3)荒唐無稽なSDI(スターウォーズ計画)を見せつけ、ソ連に財政負担を強いた
4)サウジに原油を増産させ、原油価格を下げてソ連の収入額を減らした
⇒ 食料が買えなくなって飢餓が発生、クーデターの引き金となる
そしてソ連が崩壊し、冷戦が終った。苦しむロシアやエリツィン大統領を見ても、米国クリントン政権は(首脳同士の仲は良かったが)援けることはなかった。エリツィンの後継指名を受けたプーチンは、当初NATO入りも考えていたようだが、結局旧ソ連・ソ連圏の復活を目指すことになる。
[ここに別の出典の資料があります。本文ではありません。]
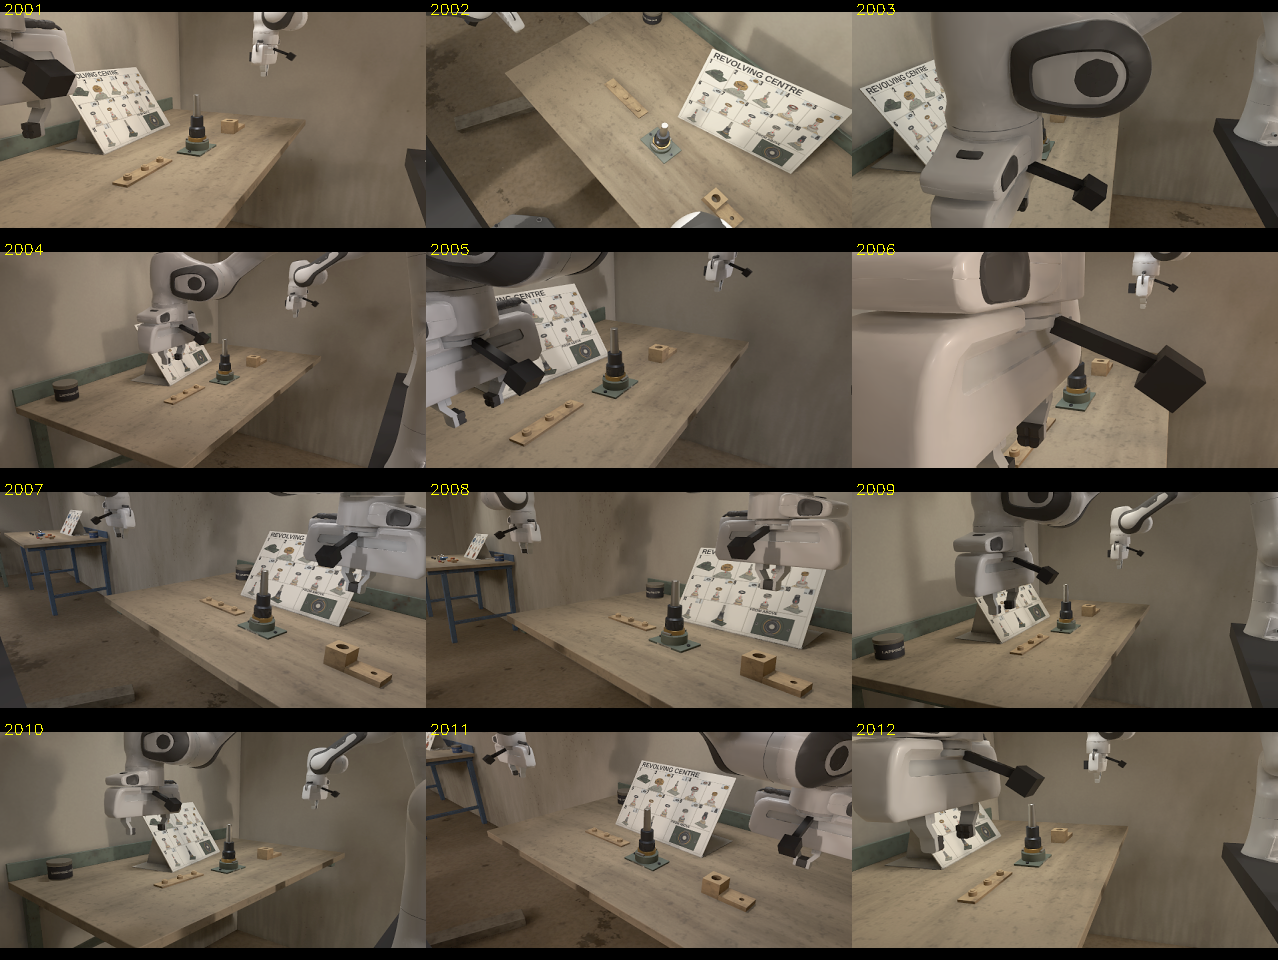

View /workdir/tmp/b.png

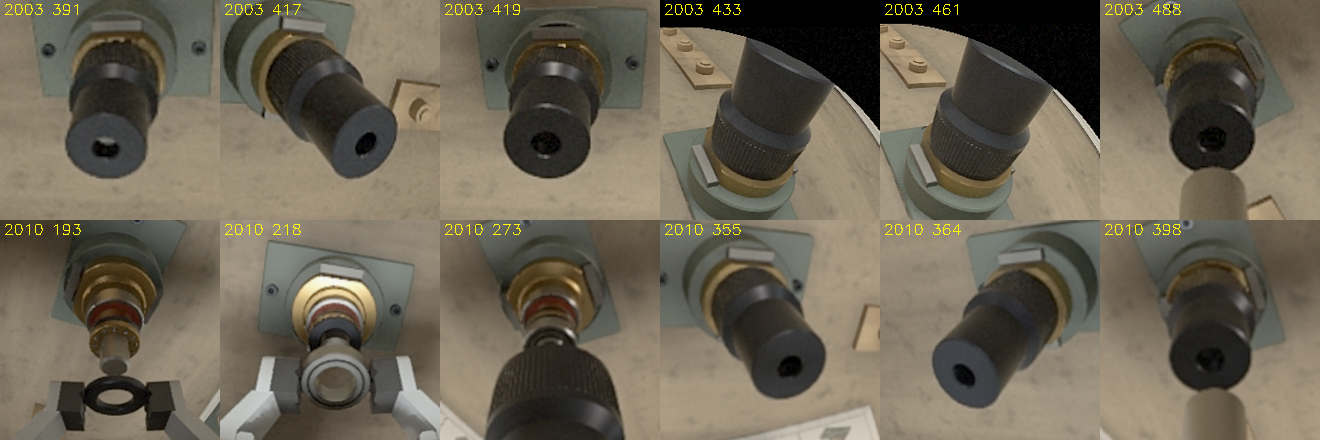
チェチェンのイスラム勢力の蜂起も、西側諜報機関の画策だとプーチンは考えている。西側首脳は再三「NATOは拡大しない」と言いながら、どんどん旧ソ連圏の国を加盟させた。遂にそれがウクライナに及ぼうとして、プーチンは反撃を開始する。オバマ政権の弱腰や、2016年の大統領選挙へのロシアの介入、トランプのロシア寄りの姿勢と情報管理の甘さなど、他の書でも知られた事実が語られる。
納得したわけではありませんが、今のトランプ政権のわがままさを考えれば、米国が上記のような謀略をしてきたと言われても否定できません。面白かったのは1990年代に、若いプーチンがキッシンジャーと意気投合したというエピソード。インテリジェンス系の人は、お互いにすぐわかるようで・・・。